Hepatitis B

Hepatitis B cells

Introduction

Hepatitis B is an infectious disease caused by the hepatitis B virus which is transmissible by blood and sexual contact, as well as from mother to child at birth (unlike hepatitis C, which is strongly associated with risky injecting behaviour). The virus affects the liver by attaching to healthy liver cells and replicating. If not diagnosed and managed appropriately, hepatitis B infection can lead to cirrhosis (scarring of the liver), liver cancer or liver failure.

During 2017, there was 6,102 new hepatitis B diagnoses in Australia, elevating the total number of people living with chronic hepatitis B to 248,536. An estimated 61% of these people were diagnosed. Australia’s Second National Hepatitis B Strategy (2014–2017) has a target to have 15% of people living with chronic hepatitis B on treatment, but only 8% of people living with chronic hepatitis B were estimated to be receiving antiviral therapy in 2017. An estimated 390 deaths attributable to chronic hepatitis B infection occurred in 2017. 

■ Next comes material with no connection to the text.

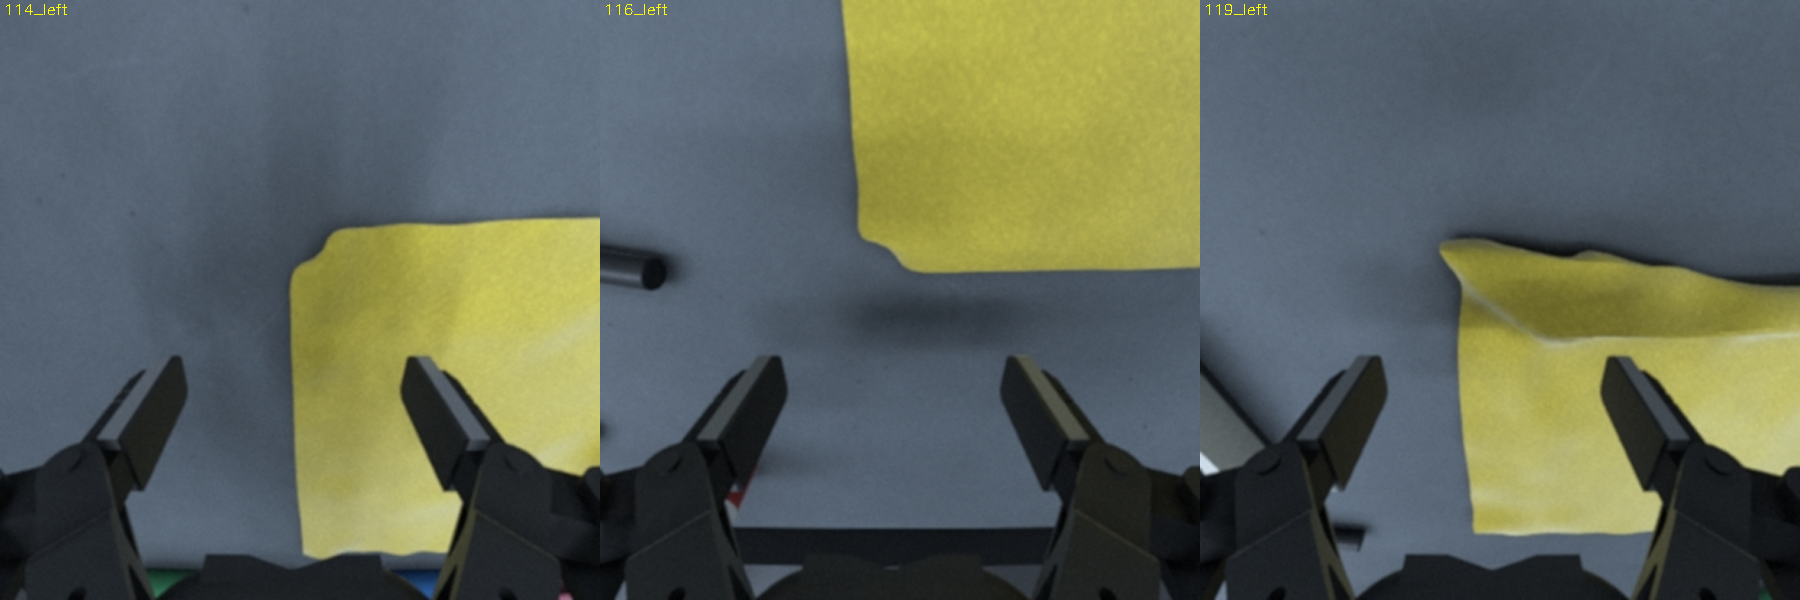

Over the past five years, the annual diagnosis rate of hepatitis B has declined by 13% in Australia. The hepatitis B diagnosis rate has also declined in younger age groups over the past five years, in contrast to stable rates in older age groups aged 30–39, and aged 40 and over. This reflects the impact of Australia’s infant and adolescent vaccination programs. In 2017, coverage of infant hepatitis B vaccination at 12 months of age was 95% in the non-Indigenous population and 93% in the Aboriginal and Torres Strait Islander population, reaching 96% and 98% respectively by 24 months.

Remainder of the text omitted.